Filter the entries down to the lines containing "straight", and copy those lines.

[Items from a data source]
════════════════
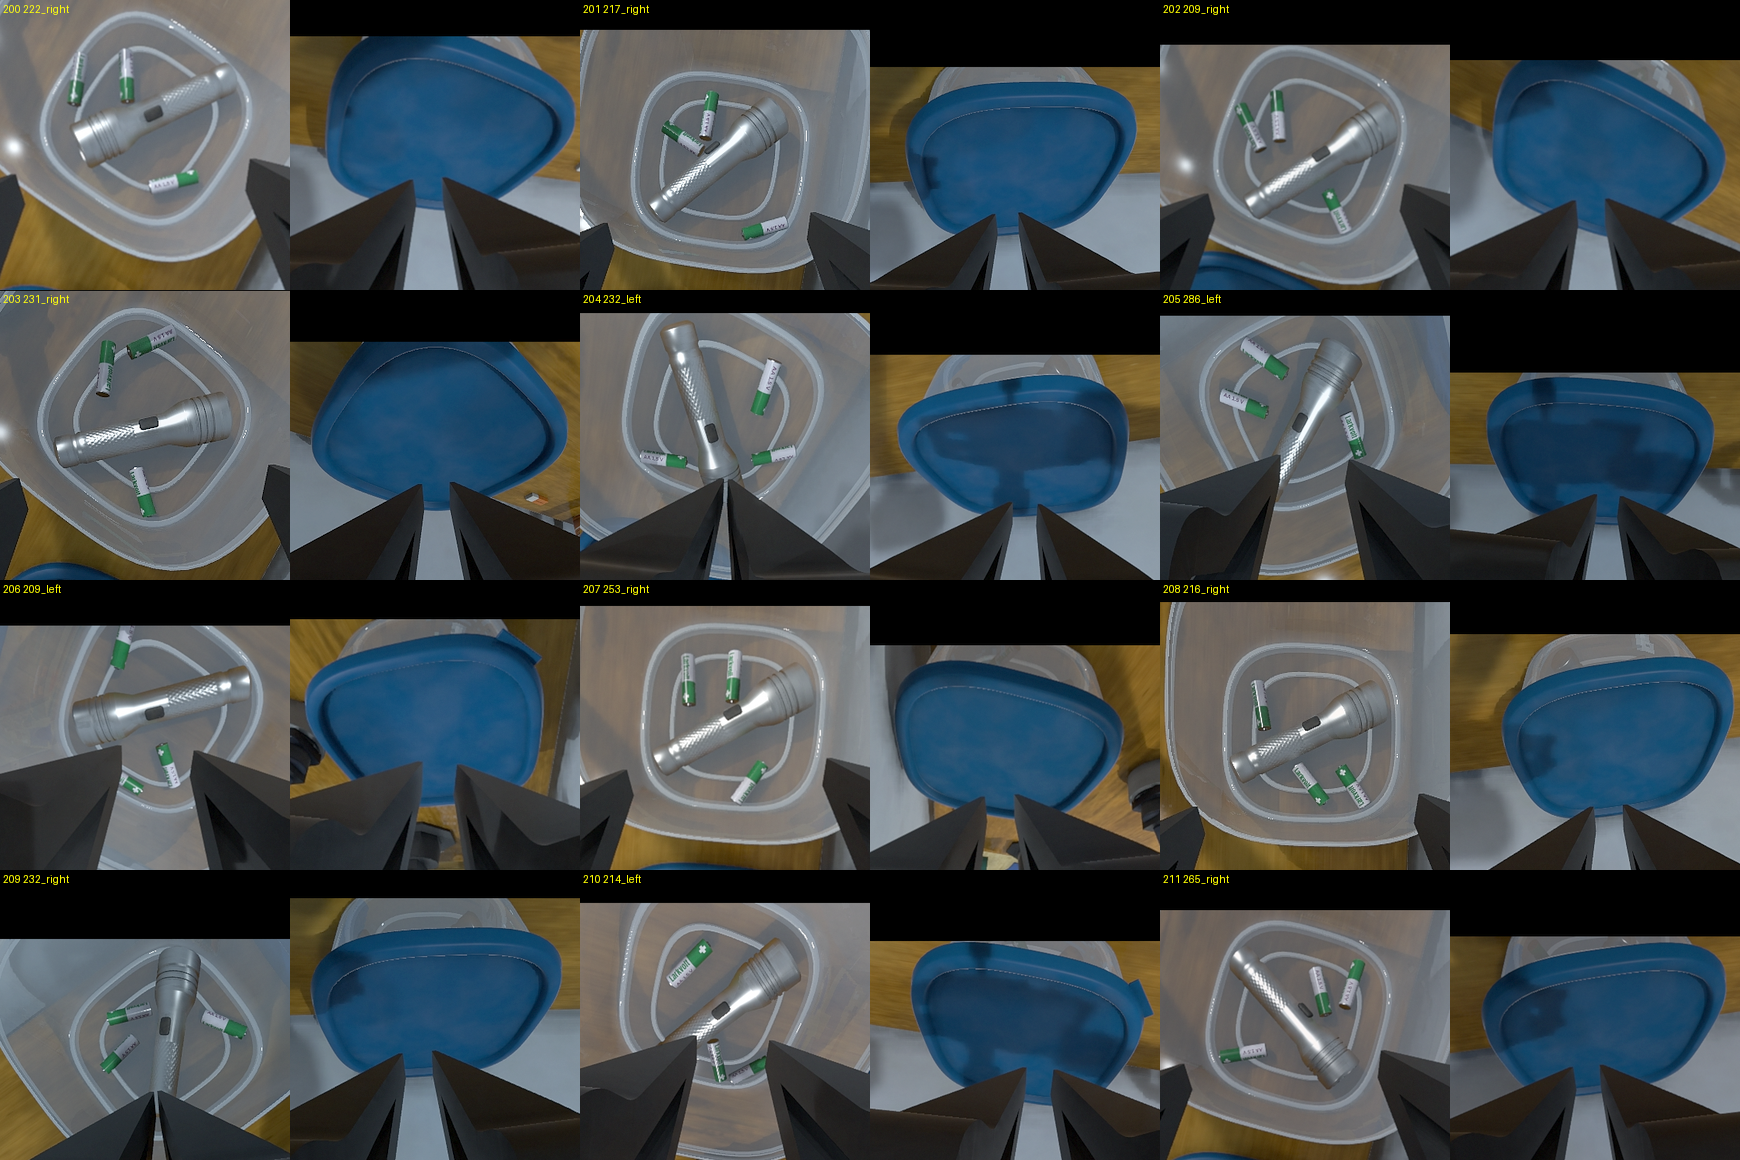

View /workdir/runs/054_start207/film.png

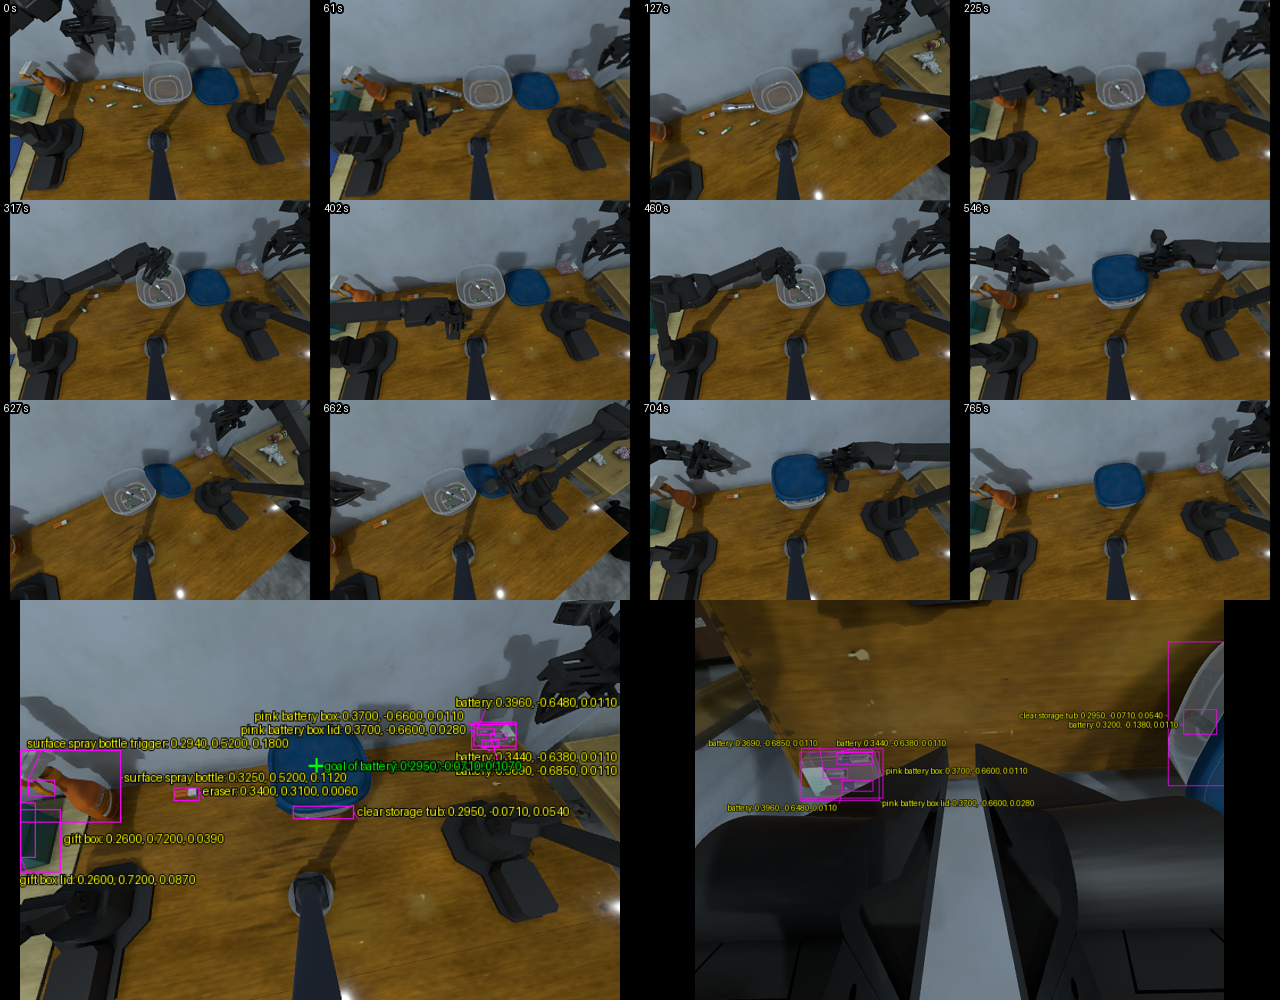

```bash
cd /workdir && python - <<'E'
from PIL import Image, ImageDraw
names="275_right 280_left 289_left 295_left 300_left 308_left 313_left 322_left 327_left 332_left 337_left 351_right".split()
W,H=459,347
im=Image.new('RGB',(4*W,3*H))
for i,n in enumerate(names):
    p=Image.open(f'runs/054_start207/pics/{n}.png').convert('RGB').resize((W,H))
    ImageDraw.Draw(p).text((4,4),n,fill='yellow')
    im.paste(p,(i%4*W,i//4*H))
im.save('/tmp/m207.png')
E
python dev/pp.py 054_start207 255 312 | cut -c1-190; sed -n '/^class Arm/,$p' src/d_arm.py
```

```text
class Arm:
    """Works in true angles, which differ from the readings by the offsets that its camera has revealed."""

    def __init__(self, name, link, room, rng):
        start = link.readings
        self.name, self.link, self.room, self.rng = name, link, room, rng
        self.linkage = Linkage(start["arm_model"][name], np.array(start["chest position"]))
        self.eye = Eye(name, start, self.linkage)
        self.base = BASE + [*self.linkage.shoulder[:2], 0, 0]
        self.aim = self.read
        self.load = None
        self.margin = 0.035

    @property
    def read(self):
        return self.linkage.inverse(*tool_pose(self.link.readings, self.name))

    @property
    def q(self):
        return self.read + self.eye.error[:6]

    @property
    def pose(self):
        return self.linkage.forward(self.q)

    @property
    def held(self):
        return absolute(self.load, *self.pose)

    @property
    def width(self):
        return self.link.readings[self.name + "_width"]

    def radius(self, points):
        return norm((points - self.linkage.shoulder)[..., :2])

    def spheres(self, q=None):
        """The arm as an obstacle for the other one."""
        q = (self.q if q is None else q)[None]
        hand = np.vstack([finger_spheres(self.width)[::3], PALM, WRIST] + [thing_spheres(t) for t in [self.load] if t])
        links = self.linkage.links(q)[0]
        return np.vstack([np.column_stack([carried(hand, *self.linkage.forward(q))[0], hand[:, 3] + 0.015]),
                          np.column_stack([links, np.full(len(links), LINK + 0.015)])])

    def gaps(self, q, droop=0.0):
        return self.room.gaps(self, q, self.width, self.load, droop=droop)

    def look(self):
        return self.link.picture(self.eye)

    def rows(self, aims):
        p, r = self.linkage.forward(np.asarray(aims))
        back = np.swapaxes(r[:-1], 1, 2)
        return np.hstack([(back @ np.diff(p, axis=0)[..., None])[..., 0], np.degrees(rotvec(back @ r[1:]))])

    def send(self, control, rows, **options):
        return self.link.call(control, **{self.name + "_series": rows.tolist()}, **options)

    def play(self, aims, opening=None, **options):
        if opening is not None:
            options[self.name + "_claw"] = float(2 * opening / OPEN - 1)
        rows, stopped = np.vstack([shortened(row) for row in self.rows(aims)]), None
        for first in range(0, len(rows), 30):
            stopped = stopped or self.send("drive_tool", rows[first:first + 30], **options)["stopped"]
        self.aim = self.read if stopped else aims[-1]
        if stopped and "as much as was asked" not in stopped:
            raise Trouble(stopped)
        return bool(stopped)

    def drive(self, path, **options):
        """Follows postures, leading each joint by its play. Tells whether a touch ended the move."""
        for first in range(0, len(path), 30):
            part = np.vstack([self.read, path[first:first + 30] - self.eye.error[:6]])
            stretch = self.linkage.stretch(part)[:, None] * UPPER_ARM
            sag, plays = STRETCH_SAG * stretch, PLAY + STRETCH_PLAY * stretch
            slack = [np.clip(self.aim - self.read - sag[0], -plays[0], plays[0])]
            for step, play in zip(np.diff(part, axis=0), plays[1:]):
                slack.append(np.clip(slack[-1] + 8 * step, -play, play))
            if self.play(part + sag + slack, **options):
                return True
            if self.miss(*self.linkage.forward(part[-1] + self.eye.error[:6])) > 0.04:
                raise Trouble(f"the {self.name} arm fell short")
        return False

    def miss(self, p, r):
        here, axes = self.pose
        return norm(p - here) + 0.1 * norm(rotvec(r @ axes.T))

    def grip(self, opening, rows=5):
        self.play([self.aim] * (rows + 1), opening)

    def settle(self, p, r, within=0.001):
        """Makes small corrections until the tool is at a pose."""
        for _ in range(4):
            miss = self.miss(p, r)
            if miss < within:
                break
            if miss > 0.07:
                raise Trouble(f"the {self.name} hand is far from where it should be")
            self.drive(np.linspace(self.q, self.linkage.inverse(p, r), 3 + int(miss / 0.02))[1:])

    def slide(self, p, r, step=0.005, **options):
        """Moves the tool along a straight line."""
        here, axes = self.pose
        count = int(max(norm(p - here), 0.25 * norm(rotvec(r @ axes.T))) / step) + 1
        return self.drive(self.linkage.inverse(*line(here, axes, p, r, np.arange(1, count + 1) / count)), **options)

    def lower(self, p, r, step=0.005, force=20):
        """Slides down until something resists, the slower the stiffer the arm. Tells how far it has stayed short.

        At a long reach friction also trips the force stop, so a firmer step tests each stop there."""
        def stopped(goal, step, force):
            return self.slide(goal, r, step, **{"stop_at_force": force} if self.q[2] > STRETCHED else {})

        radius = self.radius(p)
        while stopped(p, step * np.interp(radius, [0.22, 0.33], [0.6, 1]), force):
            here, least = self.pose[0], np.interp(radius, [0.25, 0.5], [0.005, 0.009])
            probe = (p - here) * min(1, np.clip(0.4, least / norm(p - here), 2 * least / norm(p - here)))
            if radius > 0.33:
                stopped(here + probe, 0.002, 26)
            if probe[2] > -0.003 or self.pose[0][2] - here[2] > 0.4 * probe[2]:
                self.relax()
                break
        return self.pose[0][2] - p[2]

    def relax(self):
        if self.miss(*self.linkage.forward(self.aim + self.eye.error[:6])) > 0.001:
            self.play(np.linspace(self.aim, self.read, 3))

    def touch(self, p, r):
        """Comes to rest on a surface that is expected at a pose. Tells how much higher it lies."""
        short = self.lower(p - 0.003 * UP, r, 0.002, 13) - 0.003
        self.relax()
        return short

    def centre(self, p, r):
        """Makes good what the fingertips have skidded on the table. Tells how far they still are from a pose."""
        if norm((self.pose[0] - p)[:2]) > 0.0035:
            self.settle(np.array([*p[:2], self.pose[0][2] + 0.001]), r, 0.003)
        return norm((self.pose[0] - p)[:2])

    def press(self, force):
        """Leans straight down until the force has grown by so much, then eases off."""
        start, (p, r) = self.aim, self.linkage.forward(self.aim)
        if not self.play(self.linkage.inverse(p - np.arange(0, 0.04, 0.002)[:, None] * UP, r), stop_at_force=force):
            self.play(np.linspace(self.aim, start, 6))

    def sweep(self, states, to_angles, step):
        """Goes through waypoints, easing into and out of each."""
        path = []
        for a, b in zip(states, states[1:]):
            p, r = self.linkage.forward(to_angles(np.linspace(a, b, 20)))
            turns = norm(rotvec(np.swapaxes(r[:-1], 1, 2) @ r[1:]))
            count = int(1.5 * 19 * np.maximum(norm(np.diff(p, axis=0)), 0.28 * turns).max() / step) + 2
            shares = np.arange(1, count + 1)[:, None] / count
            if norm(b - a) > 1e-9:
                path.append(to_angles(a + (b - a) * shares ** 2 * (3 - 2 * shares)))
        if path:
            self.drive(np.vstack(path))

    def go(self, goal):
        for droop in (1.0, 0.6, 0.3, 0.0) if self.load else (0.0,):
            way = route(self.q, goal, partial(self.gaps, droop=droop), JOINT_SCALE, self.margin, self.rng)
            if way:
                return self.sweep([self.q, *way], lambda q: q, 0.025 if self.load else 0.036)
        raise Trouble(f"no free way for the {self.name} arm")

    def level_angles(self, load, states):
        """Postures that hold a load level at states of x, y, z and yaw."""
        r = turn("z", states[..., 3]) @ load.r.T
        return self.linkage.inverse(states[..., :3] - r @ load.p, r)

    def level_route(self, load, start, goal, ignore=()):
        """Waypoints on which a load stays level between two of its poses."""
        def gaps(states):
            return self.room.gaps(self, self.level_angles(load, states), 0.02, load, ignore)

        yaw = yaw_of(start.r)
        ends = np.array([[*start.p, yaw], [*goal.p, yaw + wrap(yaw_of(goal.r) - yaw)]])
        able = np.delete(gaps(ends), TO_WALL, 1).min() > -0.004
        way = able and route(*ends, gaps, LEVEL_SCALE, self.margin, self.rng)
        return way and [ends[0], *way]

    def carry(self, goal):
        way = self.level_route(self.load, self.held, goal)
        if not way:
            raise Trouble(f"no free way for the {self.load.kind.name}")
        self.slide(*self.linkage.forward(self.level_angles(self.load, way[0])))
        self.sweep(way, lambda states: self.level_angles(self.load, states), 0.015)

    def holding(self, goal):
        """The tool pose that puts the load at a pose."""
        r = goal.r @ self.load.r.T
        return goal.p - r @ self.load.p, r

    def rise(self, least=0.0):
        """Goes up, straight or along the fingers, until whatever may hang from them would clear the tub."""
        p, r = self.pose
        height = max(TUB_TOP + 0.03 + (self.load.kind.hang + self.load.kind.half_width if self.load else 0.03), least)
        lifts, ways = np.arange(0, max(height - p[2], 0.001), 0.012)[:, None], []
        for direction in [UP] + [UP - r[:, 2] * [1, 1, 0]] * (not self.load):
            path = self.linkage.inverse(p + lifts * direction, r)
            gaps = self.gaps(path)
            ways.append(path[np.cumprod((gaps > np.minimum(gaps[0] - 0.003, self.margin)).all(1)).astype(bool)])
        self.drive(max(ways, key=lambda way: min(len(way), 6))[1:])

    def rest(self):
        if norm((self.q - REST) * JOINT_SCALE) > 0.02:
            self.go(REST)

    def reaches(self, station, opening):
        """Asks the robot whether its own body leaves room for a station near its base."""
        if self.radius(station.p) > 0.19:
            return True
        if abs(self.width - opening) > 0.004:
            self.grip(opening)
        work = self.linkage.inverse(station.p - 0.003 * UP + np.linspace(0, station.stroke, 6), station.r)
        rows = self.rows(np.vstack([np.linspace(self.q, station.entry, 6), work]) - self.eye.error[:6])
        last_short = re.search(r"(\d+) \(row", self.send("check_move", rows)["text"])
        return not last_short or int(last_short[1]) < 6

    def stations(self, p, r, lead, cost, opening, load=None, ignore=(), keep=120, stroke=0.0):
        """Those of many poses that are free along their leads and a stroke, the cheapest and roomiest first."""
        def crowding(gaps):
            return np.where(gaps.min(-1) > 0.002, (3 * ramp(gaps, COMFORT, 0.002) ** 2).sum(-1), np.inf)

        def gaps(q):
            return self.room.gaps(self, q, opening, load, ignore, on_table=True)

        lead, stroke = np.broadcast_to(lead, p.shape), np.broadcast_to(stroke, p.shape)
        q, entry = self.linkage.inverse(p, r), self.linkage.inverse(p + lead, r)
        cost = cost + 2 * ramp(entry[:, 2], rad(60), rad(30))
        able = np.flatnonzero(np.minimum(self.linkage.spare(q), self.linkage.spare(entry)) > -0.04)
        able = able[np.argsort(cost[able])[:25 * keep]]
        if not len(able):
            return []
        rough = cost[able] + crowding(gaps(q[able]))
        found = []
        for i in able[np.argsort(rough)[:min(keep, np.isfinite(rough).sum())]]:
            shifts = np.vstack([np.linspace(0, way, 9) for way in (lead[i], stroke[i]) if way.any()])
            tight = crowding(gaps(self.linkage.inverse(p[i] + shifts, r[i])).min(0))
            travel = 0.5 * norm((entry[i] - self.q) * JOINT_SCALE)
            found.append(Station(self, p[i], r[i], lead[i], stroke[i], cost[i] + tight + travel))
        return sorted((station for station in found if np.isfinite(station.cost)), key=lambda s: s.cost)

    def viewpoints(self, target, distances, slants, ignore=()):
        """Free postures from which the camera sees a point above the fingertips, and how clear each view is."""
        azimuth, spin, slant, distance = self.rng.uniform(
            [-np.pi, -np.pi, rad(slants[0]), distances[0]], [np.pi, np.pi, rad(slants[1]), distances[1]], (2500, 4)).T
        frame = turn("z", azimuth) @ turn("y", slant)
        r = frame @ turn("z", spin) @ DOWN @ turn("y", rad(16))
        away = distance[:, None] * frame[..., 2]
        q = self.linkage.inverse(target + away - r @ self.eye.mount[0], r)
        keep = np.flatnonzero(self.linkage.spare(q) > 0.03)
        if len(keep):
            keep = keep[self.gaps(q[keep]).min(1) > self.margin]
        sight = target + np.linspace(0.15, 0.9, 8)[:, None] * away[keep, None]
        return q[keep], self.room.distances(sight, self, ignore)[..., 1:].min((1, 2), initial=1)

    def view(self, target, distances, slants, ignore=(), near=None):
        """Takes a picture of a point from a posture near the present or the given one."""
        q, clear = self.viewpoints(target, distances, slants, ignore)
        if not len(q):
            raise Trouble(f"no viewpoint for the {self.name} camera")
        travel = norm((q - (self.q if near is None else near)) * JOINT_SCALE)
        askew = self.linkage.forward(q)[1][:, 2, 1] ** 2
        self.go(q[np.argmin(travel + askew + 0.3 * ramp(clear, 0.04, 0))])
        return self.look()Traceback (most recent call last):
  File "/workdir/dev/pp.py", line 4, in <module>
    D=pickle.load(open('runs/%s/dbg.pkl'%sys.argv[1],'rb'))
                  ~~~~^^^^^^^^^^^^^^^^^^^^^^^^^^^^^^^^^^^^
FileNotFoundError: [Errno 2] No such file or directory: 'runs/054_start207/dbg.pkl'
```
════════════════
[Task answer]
        """Moves the tool along a straight line."""
        """Leans straight down until the force has grown by so much, then eases off."""
        """Goes up, straight or along the fingers, until whatever may hang from them would clear the tub."""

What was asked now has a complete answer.